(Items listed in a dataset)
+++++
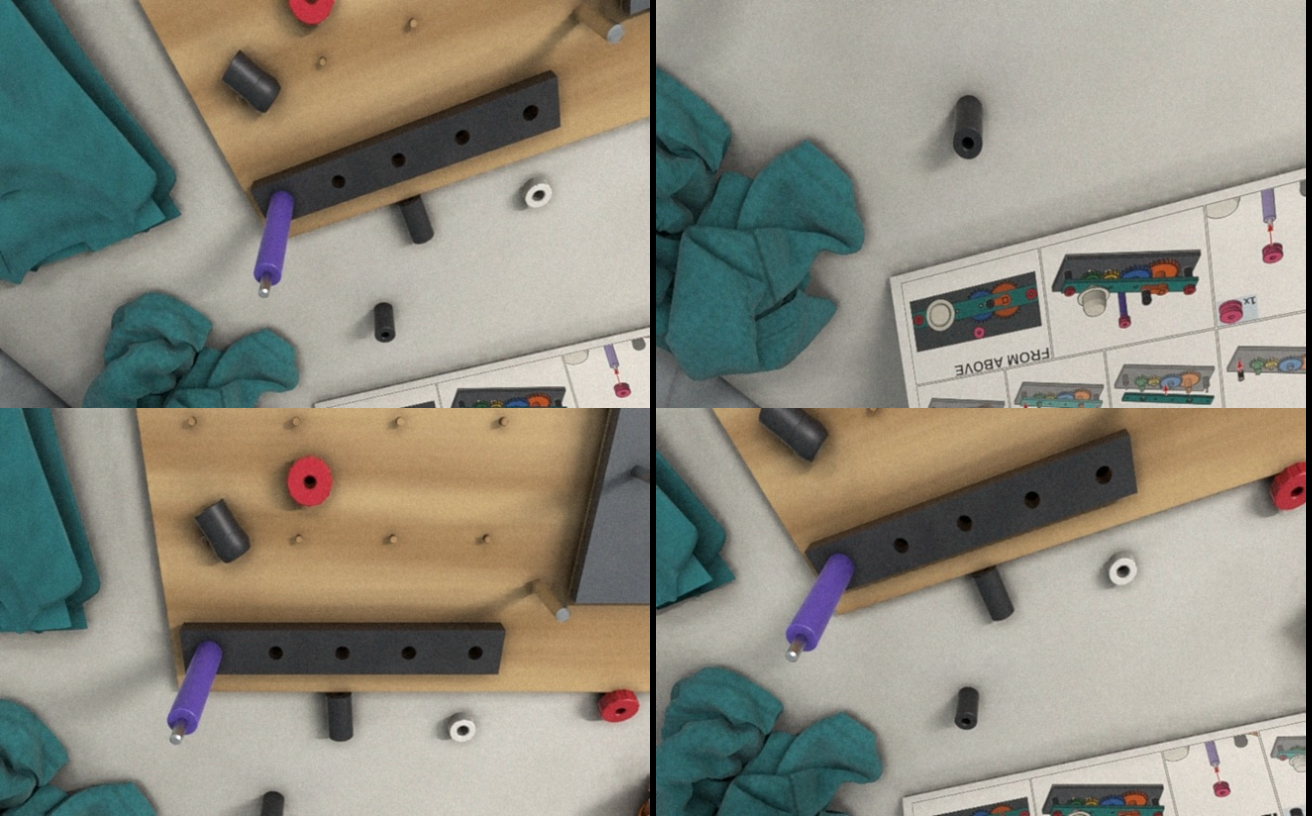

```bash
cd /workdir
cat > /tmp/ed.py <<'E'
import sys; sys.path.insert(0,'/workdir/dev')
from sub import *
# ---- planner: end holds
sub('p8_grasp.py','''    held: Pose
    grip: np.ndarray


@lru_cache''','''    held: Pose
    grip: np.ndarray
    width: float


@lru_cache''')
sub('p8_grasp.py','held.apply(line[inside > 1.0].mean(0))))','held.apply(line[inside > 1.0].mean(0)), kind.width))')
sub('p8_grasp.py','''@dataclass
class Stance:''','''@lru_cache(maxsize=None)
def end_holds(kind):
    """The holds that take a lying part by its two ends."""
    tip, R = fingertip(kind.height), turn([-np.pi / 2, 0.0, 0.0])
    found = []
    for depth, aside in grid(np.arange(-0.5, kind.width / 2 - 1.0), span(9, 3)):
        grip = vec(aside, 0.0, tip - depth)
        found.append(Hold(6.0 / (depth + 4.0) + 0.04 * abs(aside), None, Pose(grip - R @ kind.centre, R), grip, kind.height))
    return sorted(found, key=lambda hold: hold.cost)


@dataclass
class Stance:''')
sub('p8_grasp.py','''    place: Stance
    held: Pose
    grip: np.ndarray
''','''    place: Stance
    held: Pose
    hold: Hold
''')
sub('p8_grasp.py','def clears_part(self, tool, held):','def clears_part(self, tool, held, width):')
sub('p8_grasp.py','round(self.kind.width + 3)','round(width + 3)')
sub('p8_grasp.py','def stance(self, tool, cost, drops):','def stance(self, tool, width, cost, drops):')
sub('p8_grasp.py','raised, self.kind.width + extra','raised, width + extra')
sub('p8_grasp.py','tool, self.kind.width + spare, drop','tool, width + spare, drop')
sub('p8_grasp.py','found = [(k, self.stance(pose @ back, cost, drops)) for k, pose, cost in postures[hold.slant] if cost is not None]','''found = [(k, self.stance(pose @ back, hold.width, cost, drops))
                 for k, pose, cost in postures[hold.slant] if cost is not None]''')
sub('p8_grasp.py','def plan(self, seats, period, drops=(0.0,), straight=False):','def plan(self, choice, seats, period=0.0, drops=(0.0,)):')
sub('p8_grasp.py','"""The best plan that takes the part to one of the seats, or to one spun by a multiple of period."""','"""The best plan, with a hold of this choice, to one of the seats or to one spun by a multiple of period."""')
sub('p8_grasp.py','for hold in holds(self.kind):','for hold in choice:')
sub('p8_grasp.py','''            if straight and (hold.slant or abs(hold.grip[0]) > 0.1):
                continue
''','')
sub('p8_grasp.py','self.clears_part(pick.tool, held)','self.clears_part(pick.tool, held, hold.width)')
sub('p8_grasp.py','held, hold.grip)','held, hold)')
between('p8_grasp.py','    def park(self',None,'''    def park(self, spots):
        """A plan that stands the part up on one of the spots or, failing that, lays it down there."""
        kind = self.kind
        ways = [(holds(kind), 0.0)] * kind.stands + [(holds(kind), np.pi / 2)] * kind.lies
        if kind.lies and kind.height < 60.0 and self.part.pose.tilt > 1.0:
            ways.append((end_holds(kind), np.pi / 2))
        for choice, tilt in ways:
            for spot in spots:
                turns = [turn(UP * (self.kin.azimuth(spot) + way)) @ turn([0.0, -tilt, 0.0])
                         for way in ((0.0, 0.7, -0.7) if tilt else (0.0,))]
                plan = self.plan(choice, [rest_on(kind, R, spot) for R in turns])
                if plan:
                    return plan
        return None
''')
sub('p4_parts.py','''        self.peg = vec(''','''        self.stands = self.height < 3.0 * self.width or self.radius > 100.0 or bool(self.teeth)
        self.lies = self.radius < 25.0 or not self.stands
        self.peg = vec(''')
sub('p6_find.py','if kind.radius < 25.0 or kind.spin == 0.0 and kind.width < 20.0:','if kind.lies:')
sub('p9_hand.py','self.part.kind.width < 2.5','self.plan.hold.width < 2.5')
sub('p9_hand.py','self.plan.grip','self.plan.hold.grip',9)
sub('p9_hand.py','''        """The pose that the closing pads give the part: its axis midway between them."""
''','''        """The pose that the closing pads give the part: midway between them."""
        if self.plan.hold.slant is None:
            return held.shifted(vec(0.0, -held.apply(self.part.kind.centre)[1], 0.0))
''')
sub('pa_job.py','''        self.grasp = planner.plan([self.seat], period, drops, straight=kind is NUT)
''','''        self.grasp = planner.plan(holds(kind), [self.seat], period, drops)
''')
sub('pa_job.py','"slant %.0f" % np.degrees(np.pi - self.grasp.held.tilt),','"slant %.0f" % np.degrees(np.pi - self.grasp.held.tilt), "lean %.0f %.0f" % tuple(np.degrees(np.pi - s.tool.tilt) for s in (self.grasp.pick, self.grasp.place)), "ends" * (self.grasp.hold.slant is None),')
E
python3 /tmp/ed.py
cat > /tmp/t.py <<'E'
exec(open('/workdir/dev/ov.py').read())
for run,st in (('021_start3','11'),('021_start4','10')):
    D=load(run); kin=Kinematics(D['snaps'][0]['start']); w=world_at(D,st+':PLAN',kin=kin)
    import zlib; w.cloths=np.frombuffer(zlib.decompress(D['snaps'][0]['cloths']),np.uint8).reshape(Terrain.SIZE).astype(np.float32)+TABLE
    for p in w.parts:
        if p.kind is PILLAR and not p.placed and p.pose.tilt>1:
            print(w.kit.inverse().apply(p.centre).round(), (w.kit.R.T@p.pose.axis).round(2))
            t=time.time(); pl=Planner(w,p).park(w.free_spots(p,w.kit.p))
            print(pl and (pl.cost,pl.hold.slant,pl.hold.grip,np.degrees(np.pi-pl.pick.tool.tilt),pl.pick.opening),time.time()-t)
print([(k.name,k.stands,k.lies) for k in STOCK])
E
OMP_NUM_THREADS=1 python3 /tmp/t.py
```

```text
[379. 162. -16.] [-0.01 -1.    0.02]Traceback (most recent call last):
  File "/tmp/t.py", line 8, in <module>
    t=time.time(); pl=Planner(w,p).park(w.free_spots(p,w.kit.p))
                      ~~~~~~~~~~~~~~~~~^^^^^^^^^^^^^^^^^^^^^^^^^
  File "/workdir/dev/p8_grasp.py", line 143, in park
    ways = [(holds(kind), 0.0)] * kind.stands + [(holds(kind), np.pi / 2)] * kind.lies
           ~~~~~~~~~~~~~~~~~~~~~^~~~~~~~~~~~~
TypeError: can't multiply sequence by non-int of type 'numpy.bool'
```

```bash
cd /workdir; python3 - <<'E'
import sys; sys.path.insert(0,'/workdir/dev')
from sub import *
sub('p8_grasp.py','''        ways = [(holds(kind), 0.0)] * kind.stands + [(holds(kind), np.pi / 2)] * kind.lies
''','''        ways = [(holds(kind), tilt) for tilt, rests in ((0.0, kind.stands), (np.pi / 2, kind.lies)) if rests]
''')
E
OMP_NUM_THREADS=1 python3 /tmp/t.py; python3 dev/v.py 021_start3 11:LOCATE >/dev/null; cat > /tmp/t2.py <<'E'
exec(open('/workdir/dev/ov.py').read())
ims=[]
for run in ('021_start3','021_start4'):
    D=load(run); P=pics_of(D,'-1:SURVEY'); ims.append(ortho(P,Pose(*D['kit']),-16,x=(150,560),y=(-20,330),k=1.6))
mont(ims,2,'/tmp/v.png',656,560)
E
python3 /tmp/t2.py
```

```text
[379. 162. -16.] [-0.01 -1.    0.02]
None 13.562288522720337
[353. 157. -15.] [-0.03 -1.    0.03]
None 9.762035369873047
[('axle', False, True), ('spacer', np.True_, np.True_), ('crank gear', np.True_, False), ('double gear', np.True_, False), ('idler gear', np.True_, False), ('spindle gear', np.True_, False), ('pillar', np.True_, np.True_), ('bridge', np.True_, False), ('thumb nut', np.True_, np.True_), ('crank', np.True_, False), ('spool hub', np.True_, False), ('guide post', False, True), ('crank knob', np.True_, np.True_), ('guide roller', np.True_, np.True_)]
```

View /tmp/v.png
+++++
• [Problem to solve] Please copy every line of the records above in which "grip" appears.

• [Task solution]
    grip: np.ndarray
    grip: np.ndarray
        grip = vec(aside, 0.0, tip - depth)
        found.append(Hold(6.0 / (depth + 4.0) + 0.04 * abs(aside), None, Pose(grip - R @ kind.centre, R), grip, kind.height))
    grip: np.ndarray
sub('p8_grasp.py','''            if straight and (hold.slant or abs(hold.grip[0]) > 0.1):
sub('p8_grasp.py','held, hold.grip)','held, hold)')
sub('p9_hand.py','self.plan.grip','self.plan.hold.grip',9)
            print(pl and (pl.cost,pl.hold.slant,pl.hold.grip,np.degrees(np.pi-pl.pick.tool.tilt),pl.pick.opening),time.time()-t)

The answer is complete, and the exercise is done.